Ailede birinci derece akrabalarda böbrek kanseri riski kelam mevzusuysa, ailenin öteki üyelerinin nizamlı denetim yaptırmasını öneriyoruz. Bu hastalarımızın kesinlikle 35-40’lı yaşlardan sonra yılda 1 sefer rutin olarak ultrasonla kendilerine baktırmalarını erken teşhis için öneriyoruz. Şayet hastamızda obezite, hipertansiyon ve sigara kullanımı varsa hayat standartlarının daha sistemli hale getirilmesini gözetici olarak öneriyoruz.

“İLERİ EVRELERE GEÇTİKÇE BÖBREĞİN TAMAMINI ALMAK GEREKEBİLİYOR”

Hastalığın tedavisinde erken teşhisin değerine değinen ve tedavisi hakkında bilgiler veren Üroloji Uzmanı Doç. Dr. Şevket Tolga Tombul erken teşhisin değerine vurgu yaparak tedavi konusunda şunları söyledi;

Böbrek kanserinin teşhis üçlemesi vardır. Bunlar; böğür ağrısı, idrarda kanama ve ele gelen kitledir. Artık bunu hastalarımızın yüzde 30’unda dahi görmüyoruz, çok daha az bir kısmında görüyoruz. Birçok hiçbir semptom vermeden ortaya çıkıyor. Check up sırasında yahut diğer bir sebeple yapılan karın ultrasonlarında böbrekte lokalize küçük kitleler ortaya çıkabiliyor. Bu halde erken evrede teşhis alındığı vakitte böbrek kanserinin tedavisinde cerrahi kıymetli bir noktaya gelmektedir.

Son vakitlerde olan gelişmelere paralel olarak da böbrek cerrahisinde de yaklaşımlar değişmekle birlikte erken evrede teşhis almış hastalıkta cerrahi ön plana çıkabilmektedir. Böbrek kitlesi ne kadar küçük çapta ve erken evrede teşhis alırsa kapalı ya da robotik yolla cerrahi süreçle çıkartabilmek mümkün olabilmektedir. Bu küçük kitlelerin ana tedavi formu cerrahi süreç ile kitlenin büsbütün böbreği koruyarak çıkartılmasıdır.
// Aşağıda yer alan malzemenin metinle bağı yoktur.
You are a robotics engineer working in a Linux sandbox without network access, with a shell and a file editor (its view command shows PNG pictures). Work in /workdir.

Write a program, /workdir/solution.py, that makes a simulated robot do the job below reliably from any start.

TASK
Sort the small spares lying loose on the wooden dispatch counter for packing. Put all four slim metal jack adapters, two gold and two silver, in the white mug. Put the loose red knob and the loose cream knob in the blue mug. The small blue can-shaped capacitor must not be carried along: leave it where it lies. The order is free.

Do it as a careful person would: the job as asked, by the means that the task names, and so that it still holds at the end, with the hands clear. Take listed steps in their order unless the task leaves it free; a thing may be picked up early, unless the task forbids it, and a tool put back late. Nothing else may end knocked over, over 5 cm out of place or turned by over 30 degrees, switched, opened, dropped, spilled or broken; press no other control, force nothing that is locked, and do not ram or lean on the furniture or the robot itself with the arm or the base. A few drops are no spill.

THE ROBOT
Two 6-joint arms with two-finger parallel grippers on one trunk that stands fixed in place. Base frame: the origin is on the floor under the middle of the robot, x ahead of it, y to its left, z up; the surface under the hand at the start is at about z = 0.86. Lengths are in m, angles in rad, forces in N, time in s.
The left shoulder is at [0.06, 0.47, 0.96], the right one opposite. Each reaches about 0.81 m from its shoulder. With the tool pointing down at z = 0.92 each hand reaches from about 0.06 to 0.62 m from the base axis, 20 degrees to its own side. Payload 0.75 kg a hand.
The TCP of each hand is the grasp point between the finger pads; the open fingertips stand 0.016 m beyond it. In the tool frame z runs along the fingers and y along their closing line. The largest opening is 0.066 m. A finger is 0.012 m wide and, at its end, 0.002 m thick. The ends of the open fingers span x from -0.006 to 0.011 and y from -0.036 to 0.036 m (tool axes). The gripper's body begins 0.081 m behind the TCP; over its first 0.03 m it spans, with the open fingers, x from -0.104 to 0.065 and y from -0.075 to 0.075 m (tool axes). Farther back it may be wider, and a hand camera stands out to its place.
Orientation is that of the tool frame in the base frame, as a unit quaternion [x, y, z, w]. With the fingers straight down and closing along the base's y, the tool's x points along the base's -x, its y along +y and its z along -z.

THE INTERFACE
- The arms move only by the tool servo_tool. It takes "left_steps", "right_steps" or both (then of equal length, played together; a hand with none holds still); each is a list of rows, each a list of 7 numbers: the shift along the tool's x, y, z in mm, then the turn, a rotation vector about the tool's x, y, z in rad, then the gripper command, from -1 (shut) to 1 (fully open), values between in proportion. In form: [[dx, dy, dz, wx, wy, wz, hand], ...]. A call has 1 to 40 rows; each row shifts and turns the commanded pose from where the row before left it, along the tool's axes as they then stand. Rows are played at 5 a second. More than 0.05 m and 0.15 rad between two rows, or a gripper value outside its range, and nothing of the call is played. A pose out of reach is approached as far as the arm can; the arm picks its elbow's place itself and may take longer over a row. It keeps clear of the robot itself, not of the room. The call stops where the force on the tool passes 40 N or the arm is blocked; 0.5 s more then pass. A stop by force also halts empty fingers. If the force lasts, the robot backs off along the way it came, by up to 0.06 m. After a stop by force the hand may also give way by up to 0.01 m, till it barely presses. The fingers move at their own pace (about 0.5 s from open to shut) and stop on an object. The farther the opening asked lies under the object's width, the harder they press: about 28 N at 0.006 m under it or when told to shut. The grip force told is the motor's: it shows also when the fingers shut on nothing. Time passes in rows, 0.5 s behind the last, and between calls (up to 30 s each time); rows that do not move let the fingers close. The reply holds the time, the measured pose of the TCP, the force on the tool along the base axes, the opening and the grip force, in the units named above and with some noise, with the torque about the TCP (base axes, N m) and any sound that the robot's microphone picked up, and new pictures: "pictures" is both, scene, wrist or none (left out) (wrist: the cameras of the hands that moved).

İleri evrelere geçtikçe hastalıktan kurtulmak için böbreğin tamamını almak gerekiyor. Bu evreden sonra şayet bedenin öbür yerlerine yayılmış bir hastalık varsa da böbreğin çıkartılmasıyla birlikte ek onkolojik tedaviler (hedeflenmiş tedaviler gibi) gerekebilmektedir. Bunu da onkoloji kısmıyla birlikte planlayarak hastalarımıza uygulamaktayız. Bu nedenle ultrasonda böbrek kitlesi gözüken bir hastada kesinlikle ileri prosedürlerle MR, tomografi ile değerlendirmeler yaparak, beden içerisindeki yayılma durumunu kıymetlendiriyoruz.

Hastaların yaşı, genel sağlık durumları, cerrahiye uygun olup, olmadıkları cerrahi tedavi için değerli bir kriter olabiliyor. Bazen küçük boyutlu kitleleri olabilmekte ancak hastalarımızın yaşı cerrahiye uygun olmadığı vakitte lokal ablatif tedaviler dediğimiz teknikler de gündeme gelebilmektedir.